Elliptochloris bilobata was first discovered in the Austrian Alps, where it was found living symbiotically within the lichen Catolechia wahlenbergii. The type locality is Knotenberg mountain in the Kreuzeck range, Carinthia, Austria, at an elevation of approximately 2,200 metres above sea level. Since its initial discovery, the species has been reported across Europe, including in Bulgaria, the Czech Republic, Russia, Ukraine, and the Ural Mountains. Outside Europe, it has been found in Israel and Antarctica.

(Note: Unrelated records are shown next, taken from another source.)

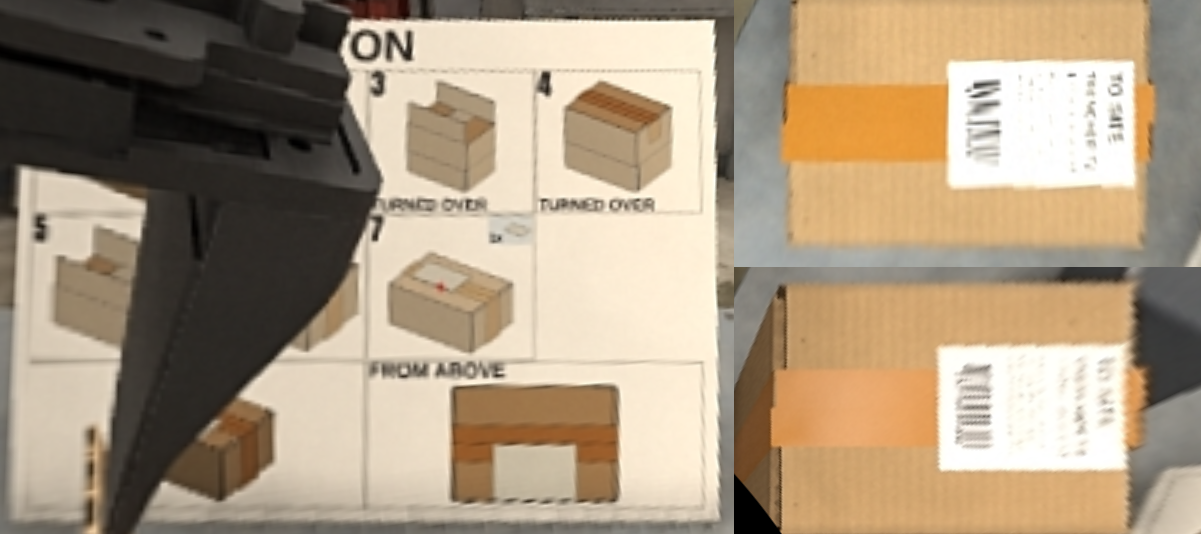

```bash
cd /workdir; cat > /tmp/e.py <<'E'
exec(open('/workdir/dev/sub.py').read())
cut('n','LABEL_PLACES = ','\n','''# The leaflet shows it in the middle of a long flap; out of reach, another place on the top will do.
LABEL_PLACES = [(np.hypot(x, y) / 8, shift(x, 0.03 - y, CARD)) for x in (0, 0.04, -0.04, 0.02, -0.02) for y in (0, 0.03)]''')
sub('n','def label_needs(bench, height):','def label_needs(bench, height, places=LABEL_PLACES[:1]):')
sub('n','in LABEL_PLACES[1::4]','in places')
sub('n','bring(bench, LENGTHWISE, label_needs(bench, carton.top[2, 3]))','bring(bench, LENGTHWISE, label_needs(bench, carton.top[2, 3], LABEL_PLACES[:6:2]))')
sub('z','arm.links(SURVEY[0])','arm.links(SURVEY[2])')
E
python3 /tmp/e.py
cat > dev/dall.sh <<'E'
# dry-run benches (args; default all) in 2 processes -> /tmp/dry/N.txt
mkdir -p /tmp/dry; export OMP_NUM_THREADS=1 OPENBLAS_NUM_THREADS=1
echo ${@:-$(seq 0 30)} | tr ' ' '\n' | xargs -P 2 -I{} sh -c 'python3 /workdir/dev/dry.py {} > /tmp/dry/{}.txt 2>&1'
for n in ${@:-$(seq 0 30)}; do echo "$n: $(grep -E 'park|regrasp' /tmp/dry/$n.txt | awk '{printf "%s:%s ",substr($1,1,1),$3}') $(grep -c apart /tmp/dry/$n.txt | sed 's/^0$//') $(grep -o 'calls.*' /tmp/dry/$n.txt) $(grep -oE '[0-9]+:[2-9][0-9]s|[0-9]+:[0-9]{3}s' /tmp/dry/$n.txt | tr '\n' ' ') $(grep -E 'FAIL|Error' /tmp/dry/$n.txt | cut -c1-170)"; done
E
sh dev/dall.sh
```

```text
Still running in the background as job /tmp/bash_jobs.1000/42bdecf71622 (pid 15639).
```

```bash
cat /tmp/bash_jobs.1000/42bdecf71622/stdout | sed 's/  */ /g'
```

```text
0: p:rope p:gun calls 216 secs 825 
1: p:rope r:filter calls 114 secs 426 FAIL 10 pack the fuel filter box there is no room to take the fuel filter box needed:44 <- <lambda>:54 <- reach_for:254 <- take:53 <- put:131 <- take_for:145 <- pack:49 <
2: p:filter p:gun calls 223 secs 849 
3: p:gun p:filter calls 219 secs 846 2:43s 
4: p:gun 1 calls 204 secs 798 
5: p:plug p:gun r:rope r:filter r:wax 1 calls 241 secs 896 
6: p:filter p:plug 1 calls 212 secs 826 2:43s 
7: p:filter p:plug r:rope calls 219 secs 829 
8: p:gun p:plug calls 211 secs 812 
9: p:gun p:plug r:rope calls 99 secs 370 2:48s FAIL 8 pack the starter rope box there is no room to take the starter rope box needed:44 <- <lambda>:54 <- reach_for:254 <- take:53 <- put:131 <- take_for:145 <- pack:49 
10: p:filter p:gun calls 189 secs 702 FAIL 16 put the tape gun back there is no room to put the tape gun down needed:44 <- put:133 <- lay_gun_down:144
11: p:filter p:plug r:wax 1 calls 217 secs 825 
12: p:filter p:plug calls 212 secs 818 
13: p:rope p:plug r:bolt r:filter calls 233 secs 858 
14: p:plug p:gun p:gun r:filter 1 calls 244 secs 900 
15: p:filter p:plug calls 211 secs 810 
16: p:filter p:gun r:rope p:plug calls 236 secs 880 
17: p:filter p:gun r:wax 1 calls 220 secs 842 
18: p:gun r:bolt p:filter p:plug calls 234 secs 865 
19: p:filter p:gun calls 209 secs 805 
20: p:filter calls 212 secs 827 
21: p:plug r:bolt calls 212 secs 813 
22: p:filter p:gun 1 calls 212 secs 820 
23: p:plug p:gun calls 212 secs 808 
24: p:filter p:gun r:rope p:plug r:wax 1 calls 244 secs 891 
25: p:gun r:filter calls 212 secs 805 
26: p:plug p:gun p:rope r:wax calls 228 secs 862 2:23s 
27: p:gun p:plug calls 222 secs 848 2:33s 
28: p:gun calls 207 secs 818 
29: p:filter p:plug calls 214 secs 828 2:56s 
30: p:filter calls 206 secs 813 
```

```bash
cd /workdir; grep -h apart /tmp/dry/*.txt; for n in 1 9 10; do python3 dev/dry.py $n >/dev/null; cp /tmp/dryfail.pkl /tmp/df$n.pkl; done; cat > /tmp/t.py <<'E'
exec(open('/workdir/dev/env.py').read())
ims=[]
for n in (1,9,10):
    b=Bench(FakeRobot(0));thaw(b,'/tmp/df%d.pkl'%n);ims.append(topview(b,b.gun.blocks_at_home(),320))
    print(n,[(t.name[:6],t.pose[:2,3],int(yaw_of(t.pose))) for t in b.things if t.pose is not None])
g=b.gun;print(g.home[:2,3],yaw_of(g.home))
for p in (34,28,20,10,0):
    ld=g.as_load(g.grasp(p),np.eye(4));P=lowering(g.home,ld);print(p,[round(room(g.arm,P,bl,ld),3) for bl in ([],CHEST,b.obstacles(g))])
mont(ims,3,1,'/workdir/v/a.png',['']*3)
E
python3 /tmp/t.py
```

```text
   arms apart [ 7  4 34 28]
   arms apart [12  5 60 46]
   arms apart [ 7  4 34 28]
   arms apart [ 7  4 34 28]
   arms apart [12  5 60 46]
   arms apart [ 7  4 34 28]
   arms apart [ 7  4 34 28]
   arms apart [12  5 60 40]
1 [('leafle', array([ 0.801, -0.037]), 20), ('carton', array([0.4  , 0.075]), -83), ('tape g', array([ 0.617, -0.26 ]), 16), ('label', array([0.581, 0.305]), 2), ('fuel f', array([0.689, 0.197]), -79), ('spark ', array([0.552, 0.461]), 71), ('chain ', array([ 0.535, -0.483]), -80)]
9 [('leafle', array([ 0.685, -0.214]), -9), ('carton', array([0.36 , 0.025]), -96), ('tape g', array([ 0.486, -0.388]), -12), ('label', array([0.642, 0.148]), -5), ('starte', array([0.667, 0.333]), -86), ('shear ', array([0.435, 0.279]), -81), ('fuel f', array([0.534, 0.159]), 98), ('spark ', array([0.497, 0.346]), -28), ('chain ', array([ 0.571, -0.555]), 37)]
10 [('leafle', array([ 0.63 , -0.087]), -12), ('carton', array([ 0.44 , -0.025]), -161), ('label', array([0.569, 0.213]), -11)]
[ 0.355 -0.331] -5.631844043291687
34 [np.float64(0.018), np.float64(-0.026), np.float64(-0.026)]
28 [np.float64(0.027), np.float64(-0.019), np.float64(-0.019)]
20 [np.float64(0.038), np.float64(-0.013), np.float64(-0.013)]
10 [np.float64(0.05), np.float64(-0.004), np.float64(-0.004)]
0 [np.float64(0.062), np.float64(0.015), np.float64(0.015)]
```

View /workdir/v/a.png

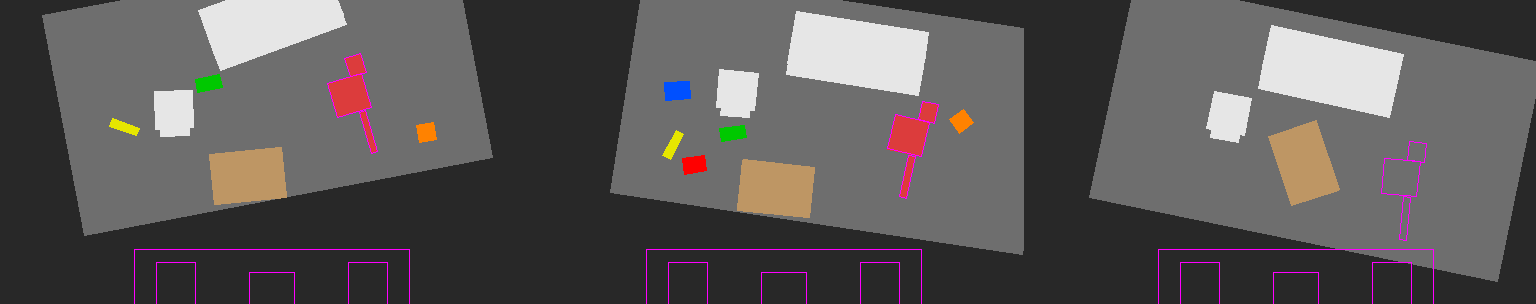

The species inhabits a wide range of environments, being particularly common in forest soils and tundra regions. While it has been documented in various climatic zones, including Antarctic environments, it is absent from desert habitats.

The alga grows on diverse substrates, including granite outcrops, tree bark, and in caves. On granite surfaces, it can form visible macroscopic growths and often becomes the dominant algal species.

Elliptochloris bilobata demonstrates considerable adaptability to human-modified environments, showing tolerance to various forms of air pollution. This environmental flexibility, combined with its ability to form lichen symbioses while also surviving independently, makes it one of the more successful species in both natural and anthropogenically altered habitats.